Calculation breakdown
- Principal: ₹99,10,000
- Estimated interest: ₹25,23,27,586
- Estimated maturity: ₹26,22,37,586
Scenario comparison
Different tenures
| Years | Interest | Maturity |
|---|---|---|
| 5 | ₹91,70,859 | ₹1,90,80,859 |
| 10 | ₹2,68,28,563 | ₹3,67,38,563 |
| 15 | ₹6,08,26,965 | ₹7,07,36,965 |
| 20 | ₹12,62,87,985 | ₹13,61,97,985 |
Different principal amounts (±15–25%)
| Scenario | Principal | Interest | Maturity |
|---|---|---|---|
| -25% vs base | ₹74,32,500 | ₹18,92,45,689 | ₹19,66,78,189 |
| -15% vs base | ₹84,23,500 | ₹21,44,78,448 | ₹22,29,01,948 |
| 15% vs base | ₹1,13,96,500 | ₹29,01,76,724 | ₹30,15,73,224 |
| 25% vs base | ₹1,23,87,500 | ₹31,54,09,482 | ₹32,77,96,982 |
Different return assumptions (same P and tenure)
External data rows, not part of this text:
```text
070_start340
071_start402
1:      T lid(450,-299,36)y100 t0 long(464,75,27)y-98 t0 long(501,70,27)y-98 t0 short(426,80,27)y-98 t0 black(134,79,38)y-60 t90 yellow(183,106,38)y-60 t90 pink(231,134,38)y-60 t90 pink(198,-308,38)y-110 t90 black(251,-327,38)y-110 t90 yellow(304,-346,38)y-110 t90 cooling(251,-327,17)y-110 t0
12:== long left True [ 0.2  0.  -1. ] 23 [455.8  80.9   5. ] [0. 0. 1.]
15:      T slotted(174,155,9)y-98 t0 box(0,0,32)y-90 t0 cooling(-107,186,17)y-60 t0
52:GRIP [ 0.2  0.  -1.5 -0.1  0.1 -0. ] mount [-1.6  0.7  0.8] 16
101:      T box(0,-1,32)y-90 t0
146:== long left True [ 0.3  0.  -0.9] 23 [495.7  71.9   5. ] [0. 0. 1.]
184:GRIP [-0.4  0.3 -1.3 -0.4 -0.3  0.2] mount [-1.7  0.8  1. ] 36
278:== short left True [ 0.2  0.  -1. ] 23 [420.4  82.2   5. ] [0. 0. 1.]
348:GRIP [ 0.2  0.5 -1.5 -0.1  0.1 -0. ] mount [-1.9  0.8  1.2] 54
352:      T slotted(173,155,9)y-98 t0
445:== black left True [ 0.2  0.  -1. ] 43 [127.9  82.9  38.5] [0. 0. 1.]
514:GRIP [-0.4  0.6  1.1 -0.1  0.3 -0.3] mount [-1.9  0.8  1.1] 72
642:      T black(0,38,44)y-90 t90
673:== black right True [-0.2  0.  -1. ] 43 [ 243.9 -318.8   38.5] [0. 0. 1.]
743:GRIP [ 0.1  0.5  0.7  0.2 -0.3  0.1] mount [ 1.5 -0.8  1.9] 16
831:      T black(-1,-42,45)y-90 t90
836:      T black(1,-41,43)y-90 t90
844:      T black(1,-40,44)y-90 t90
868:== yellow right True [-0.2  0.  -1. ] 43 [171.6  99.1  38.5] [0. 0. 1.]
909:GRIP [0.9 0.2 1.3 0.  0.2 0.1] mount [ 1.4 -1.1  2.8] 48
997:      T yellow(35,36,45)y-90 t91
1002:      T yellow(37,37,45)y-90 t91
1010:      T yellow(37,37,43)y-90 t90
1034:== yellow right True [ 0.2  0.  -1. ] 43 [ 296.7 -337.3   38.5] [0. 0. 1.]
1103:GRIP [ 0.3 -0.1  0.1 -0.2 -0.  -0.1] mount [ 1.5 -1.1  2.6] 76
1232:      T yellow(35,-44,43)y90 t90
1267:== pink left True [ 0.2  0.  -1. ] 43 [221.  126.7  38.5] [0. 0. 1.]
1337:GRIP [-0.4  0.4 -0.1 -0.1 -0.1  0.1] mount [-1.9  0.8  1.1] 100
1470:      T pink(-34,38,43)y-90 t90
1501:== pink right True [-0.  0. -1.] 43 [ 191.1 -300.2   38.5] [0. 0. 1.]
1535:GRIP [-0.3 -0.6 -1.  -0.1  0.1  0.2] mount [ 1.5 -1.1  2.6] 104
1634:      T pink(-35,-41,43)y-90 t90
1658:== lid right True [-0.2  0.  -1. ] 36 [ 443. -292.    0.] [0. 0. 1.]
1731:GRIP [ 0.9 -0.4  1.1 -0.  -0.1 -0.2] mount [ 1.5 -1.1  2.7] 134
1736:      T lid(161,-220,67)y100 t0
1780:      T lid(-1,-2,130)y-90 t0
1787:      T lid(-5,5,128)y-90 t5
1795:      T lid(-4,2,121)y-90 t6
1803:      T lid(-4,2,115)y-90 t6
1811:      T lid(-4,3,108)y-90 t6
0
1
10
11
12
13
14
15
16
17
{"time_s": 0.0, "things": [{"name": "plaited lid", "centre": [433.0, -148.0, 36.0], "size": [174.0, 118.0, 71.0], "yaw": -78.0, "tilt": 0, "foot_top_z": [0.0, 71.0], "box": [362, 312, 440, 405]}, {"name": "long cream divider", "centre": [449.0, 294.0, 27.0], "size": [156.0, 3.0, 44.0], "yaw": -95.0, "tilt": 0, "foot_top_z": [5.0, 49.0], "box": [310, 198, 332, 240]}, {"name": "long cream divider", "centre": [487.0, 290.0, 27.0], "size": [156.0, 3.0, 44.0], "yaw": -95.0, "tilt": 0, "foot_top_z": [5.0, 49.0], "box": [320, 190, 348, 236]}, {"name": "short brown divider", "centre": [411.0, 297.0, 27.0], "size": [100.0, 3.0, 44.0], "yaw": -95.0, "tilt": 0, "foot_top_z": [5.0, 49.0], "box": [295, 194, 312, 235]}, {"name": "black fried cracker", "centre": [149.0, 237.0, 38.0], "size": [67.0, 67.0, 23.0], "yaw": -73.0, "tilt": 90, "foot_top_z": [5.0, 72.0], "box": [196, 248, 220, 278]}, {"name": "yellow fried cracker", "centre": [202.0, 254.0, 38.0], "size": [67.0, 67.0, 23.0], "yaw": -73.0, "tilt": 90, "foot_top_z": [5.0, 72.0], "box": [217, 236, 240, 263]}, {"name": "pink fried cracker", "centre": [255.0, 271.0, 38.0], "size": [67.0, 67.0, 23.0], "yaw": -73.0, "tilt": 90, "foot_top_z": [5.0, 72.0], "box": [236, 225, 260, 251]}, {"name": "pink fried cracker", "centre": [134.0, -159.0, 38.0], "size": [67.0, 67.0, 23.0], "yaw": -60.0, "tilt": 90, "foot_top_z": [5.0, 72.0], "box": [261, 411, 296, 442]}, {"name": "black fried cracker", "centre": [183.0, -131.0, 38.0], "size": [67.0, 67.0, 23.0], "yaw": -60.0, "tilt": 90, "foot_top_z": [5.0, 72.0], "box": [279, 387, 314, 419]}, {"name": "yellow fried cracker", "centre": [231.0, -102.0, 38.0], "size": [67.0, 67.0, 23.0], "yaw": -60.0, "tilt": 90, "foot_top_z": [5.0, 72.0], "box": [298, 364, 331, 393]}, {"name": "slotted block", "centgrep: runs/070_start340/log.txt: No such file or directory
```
| Scenario | Rate | Interest | Maturity |
|---|---|---|---|
| -25% vs base | 10.5% | ₹11,03,52,604 | ₹12,02,62,604 |
| -15% vs base | 11.9% | ₹15,48,40,150 | ₹16,47,50,150 |
| Base rate | 14% | ₹25,23,27,586 | ₹26,22,37,586 |
| 15% vs base | 16.1% | ₹40,39,74,486 | ₹41,38,84,486 |
| 25% vs base | 17.5% | ₹54,85,86,325 | ₹55,84,96,325 |
Comparison: lumpsum vs SIP (illustrative)
For perspective, an illustrative SIP of ₹33,033 per month at 12% for 25 years could land near ₹6,26,84,580 — different risk/return path than a one-time lumpsum; not a recommendation.
Lumpsum vs SIP is not a moral choice — it is a cash-flow and risk trade-off. If you already hold a large corpus, lumpsum deployment may be appropriate; if you are early in your career, SIPs can enforce discipline. Use both calculators on EasyCal to stress-test assumptions.
Frequently asked questions
- What is the future value of ₹99,10,000 at 14% for 25 years?
- Under annual compounding (illustrative), maturity is about ₹26,22,37,586 with interest near ₹25,23,27,586. Actual mutual fund lumpsum returns are not guaranteed.
- Lumpsum vs SIP — which is better?
- Lumpsum deploys capital immediately; SIP spreads entries over time. Risk/return profiles differ — use both calculators for perspective.
- Is this mutual fund lumpsum calculator India specific?
- It uses rupee amounts and common search intent for Indian investors; returns are illustrative, not a fund quote.
- Does this include tax?
- No — capital gains tax rules vary by asset and holding period.
- Can I change the return assumption?
- Yes — rerun with a lower rate for conservative planning.
- Where can I explore more scenarios?
- Use the internal links below for nearby principals, tenures, and rates.
Internal linking — related lumpsum calculator pages
Explore nearby scenarios on EasyCal — each link opens a calculator page with matching inputs (programmatic SEO).
- Lumpsum — 100 lakh · 25 years @ 14%
- Lumpsum — 98.1 lakh · 25 years @ 14%
- Lumpsum — 97.1 lakh · 25 years @ 14%
- Lumpsum — 94.1 lakh · 25 years @ 14%
- Lumpsum — 89.1 lakh · 25 years @ 14%
- Lumpsum — 99.1 lakh · 27 years @ 14%
- Lumpsum — 99.1 lakh · 30 years @ 14%
- Lumpsum — 99.1 lakh · 23 years @ 14%
- Lumpsum — 99.1 lakh · 20 years @ 14%
- Lumpsum — 99.1 lakh · 18 years @ 14%
Illustrative compounding only — not investment advice.